I so love the Sahara - whether entering it in Mauritania, Mali, Chad, or Sudan - that I have long been quite keen to visit other deserts. So I was pretty happy that my Bolivia holiday ended with three days in northern Chile, in the Atacama.
This was pretty different from the Sahara, however. At much higher altitude so very cold, and mountainous too - to be honest, nothing whatsoever like the Sahara apart from the lack of rain. But it was scenic. The white in the Moon Valley above is not snow (although it was very cold up there) but borax (a continuation from the salt flats of southern Bolivia), and I loved the rock formations and the volcanoes all around.
There was little life up there, no lizards on the rocks and no birds that I could see (sadly we had left the flamingoes behind). It appeared that there was not even any vegetation, but these cute little vizcacha - like rabbits with squirrel tails - apparently find roots and seeds to eat, somewhere. All they seemed to do when we found them was to sit motionless on a rock, maybe needing to warm themselves in the sun every so often.
The coldest it got was when we visited the El Tatio geysers. It's necessary to go there early in the morning, before the wind gets up (so that the steam rises from the geysers instead of being blown horizontally!), and it was apparently minus five when we arrived. The geysers were pretty spectacular, this being the third largest geyser field in the world, I believe, and we were actually quite lucky to see them as they had only reopened that day after a five day closure. A Belgian tourist, trying to take a selfie, had taken a couple of steps backwards and fallen into one of the geysers; her husband pulled her out, suffering serious injury himself, but his wife died of her burns. The authorities had closed the place while they put little yellow-painted stones around to mark out the more dangerous areas. You can see some of the stones in this photo.
Saturday, 31 October 2015
the lagoons and salt flats of southern Bolivia
Potosí (see previous post) was one of the highlights of the trip, but it was to get even better as we got into the region of lagoons and salt flats in southern Bolivia.

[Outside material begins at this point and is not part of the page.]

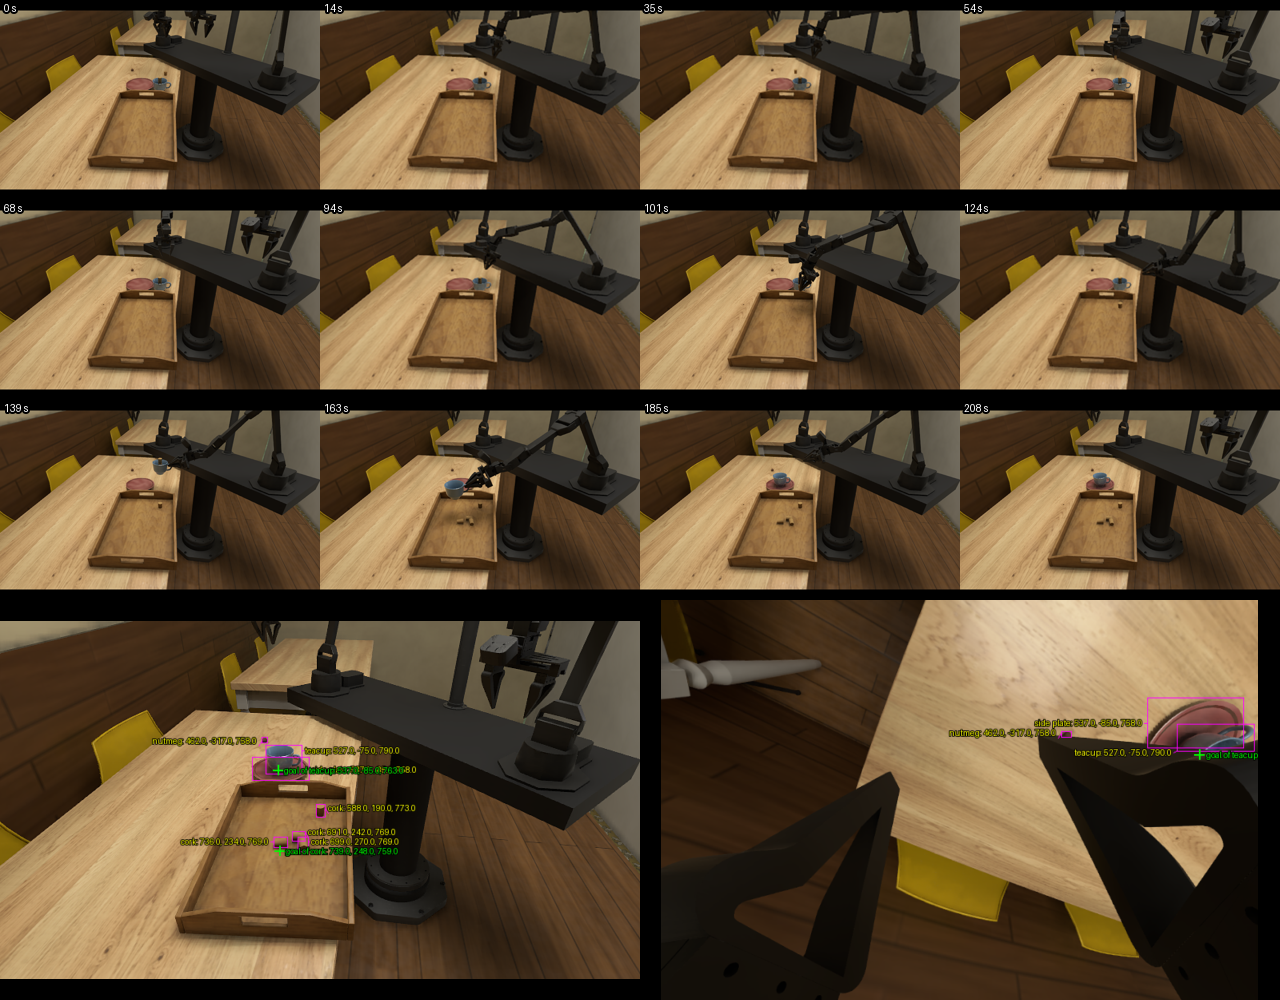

First was the famous Salar de Uyuni, over 10,000 square kilometres of flat, white, salt that was once an inland sea. Marooned within it is the Isla Incahuasi, which we clambered around to try to get that perfect "cacti and salt flat" photo, a couple of us also enjoying the birdlife. We also visited a small village and watched the salt processing, wandered around a 'cemetery' of rusted old steam trains, enjoyed a night in a hotel made of salt, and visited a couple of caves on the edge of salt flat, one containing several mummified human corpses.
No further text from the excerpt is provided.